- Emblem of the People's Liberation Army Air Force
- Active: 2016–present
- Country: China
- Allegiance: Chinese Communist Party
- Branch: People's Liberation Army Air Force
- Garrison/HQ: Chengdu, Sichuan
- Mottos: 为人民服务 "Serve the People"
- Colors: Red and Blue
- March: March of the Chinese Air Force

Commanders
- Commander: Lieutenant General Zhang Hongbin
- Political Commissar: Lieutenant General Jiang Ping

= Western Theater Command Air Force =

Air forces of the People's Liberation Army's Western Theater Command

The Western Theater Command Air Force is the air force under the Western Theater Command.
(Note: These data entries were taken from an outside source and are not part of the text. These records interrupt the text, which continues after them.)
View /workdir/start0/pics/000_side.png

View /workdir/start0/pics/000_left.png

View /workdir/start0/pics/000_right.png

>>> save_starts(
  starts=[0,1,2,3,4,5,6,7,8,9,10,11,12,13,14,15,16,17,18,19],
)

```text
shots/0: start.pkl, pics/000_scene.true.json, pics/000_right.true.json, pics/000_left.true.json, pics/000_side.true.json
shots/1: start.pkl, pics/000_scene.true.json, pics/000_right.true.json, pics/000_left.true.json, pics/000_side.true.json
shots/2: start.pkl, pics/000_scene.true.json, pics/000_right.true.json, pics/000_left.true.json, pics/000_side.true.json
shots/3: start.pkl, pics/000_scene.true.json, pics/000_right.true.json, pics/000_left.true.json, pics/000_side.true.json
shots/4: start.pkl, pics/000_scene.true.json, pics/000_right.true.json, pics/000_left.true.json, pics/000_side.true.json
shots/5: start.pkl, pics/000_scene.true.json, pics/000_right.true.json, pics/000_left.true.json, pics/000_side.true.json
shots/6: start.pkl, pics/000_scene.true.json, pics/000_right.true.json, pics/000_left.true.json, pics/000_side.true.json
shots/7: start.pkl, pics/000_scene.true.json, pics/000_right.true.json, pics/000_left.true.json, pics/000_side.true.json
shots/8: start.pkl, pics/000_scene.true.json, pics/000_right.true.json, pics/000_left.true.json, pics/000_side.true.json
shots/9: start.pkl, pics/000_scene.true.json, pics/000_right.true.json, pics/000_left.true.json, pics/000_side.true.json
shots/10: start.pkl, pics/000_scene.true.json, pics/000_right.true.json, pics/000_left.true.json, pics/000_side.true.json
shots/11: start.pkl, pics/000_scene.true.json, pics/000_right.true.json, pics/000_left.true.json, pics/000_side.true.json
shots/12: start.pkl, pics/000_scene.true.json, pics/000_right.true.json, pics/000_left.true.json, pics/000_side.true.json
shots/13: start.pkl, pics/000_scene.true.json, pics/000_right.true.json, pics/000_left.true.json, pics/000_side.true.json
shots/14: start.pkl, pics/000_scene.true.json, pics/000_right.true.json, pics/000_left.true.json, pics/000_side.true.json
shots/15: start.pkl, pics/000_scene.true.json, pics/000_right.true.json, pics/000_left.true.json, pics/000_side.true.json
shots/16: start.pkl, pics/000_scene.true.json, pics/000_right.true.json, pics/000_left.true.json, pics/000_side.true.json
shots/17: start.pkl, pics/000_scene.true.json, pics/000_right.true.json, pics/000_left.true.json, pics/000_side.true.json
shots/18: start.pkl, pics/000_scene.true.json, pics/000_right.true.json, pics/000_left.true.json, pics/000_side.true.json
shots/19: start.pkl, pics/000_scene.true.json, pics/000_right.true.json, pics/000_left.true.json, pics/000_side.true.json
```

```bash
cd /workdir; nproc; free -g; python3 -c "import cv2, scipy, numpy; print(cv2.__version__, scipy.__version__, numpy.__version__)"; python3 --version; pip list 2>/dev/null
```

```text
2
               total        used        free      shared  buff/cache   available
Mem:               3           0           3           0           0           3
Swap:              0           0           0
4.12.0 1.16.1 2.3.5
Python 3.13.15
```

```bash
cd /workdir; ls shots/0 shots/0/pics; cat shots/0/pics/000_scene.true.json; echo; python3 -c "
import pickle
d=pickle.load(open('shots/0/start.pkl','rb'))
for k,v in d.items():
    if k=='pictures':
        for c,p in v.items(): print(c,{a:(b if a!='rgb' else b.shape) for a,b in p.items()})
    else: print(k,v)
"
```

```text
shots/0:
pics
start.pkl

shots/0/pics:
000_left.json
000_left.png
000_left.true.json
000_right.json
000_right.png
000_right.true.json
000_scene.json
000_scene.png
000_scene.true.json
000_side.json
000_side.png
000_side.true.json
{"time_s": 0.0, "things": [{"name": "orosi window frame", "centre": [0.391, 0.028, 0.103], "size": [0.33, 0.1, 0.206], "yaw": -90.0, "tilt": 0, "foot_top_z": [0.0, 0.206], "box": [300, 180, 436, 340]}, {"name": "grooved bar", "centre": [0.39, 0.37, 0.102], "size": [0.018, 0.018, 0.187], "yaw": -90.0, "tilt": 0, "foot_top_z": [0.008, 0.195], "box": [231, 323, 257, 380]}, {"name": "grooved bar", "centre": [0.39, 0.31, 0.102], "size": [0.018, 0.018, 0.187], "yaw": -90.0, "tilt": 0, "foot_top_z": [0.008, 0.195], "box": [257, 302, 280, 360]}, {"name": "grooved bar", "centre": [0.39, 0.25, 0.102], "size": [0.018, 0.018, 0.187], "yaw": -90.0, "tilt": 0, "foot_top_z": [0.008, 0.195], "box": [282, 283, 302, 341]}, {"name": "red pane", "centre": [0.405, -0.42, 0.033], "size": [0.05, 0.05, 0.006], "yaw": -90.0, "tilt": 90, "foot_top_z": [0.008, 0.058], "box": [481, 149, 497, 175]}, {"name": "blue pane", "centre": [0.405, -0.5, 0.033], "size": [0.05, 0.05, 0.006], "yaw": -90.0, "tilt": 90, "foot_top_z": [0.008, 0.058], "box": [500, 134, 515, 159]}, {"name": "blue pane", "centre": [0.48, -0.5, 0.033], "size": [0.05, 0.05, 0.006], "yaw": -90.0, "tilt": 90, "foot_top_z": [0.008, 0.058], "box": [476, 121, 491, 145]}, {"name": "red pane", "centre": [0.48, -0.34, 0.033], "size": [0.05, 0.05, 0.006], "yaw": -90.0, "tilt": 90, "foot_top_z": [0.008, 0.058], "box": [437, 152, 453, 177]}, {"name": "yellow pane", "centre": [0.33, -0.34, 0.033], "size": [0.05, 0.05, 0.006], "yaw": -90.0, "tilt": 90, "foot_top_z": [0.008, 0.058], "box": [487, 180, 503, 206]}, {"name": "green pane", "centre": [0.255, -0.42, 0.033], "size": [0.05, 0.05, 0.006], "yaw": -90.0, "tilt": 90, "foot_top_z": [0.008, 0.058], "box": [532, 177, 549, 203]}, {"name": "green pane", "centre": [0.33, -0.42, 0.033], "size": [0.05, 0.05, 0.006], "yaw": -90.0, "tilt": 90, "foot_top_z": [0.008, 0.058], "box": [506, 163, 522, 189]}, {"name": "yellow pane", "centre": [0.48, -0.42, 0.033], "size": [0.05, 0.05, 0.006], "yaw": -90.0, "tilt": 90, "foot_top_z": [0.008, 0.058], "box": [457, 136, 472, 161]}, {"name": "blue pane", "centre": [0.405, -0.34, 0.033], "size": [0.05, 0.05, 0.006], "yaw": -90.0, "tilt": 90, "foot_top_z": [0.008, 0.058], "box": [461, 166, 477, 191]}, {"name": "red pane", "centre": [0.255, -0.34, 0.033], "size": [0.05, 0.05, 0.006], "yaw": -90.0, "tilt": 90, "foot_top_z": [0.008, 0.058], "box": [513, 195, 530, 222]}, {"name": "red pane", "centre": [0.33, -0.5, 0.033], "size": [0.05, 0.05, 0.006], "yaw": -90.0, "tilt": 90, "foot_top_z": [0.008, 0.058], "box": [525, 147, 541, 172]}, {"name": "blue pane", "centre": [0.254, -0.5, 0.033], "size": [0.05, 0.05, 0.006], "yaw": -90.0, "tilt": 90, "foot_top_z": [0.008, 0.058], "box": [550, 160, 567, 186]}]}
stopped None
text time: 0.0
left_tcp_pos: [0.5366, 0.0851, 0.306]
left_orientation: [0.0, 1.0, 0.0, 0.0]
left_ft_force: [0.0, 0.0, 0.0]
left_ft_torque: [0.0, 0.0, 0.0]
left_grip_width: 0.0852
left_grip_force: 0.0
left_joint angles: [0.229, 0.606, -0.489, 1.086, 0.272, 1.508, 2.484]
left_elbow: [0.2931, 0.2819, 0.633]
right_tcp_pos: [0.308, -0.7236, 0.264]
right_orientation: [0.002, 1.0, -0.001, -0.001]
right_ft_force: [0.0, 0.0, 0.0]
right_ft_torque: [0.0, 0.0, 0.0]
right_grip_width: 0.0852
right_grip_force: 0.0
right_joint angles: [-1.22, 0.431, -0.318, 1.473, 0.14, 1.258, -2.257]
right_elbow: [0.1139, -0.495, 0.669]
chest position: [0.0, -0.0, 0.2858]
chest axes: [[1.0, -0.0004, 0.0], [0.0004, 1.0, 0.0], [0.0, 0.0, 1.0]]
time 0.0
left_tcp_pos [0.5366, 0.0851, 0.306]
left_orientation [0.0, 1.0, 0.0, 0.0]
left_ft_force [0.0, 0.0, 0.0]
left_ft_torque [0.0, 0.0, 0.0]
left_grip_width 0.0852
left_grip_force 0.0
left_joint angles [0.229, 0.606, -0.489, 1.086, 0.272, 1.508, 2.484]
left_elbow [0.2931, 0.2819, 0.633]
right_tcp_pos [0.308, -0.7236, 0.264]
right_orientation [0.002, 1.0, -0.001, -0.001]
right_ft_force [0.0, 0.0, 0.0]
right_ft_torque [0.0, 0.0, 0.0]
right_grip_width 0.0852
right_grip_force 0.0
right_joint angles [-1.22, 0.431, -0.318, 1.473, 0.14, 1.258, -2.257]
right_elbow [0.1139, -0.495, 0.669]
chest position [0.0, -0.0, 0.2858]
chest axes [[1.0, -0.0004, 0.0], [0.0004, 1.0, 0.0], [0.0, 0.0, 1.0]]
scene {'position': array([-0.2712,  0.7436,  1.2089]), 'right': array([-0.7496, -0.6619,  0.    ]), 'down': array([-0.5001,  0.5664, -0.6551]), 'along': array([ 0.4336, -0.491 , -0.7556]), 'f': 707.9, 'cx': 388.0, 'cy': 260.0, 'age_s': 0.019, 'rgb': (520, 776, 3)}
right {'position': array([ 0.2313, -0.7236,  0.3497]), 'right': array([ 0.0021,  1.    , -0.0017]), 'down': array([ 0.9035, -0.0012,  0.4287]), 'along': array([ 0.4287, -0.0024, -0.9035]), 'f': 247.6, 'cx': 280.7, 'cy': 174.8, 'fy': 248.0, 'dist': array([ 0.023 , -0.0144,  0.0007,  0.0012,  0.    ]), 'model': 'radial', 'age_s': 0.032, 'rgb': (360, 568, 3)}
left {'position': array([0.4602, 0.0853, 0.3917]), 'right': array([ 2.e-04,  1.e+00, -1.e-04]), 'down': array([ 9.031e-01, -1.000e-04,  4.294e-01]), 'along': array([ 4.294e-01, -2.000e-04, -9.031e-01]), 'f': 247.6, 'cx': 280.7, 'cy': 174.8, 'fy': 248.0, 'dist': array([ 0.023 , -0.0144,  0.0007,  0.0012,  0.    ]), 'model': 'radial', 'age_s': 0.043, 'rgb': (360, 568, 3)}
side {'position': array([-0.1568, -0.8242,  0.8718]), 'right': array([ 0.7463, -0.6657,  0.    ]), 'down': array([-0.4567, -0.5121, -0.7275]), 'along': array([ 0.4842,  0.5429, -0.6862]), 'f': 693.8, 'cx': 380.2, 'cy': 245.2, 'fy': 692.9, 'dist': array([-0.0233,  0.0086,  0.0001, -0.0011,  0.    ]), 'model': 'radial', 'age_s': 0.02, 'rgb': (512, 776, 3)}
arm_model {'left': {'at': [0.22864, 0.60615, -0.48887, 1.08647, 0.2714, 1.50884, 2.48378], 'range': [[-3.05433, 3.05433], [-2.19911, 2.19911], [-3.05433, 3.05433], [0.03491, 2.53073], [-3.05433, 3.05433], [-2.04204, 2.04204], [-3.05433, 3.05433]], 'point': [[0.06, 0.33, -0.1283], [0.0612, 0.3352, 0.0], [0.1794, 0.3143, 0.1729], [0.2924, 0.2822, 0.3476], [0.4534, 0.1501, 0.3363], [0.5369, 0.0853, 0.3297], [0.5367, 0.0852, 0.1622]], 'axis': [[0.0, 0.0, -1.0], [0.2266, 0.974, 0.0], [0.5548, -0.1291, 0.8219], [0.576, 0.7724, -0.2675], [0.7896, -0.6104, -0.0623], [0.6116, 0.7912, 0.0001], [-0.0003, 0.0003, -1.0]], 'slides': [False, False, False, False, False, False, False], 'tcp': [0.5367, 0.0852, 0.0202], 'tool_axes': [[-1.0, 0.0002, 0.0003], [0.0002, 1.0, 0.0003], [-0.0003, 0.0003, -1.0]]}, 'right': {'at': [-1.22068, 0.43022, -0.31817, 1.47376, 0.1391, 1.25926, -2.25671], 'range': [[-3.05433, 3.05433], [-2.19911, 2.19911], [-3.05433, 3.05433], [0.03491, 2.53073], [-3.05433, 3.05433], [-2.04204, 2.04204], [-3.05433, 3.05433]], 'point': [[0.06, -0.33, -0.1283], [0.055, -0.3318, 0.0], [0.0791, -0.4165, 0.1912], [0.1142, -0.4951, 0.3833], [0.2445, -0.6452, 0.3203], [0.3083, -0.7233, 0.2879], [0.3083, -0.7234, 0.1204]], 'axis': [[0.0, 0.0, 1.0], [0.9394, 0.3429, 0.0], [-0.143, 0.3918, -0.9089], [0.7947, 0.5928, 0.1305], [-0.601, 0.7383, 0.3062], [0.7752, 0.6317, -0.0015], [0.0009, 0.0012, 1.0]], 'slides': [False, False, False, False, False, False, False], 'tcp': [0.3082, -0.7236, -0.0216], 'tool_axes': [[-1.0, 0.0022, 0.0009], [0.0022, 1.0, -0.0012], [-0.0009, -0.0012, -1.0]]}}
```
Its headquarters is in Chengdu, Sichuan. The current commander is Zhang Hongbin and the current political commissar is Jiang Ping.

== History ==
On 1 February 2016, the founding meeting of the Western Theater Command Air Force was held at the August First Building in Beijing, China.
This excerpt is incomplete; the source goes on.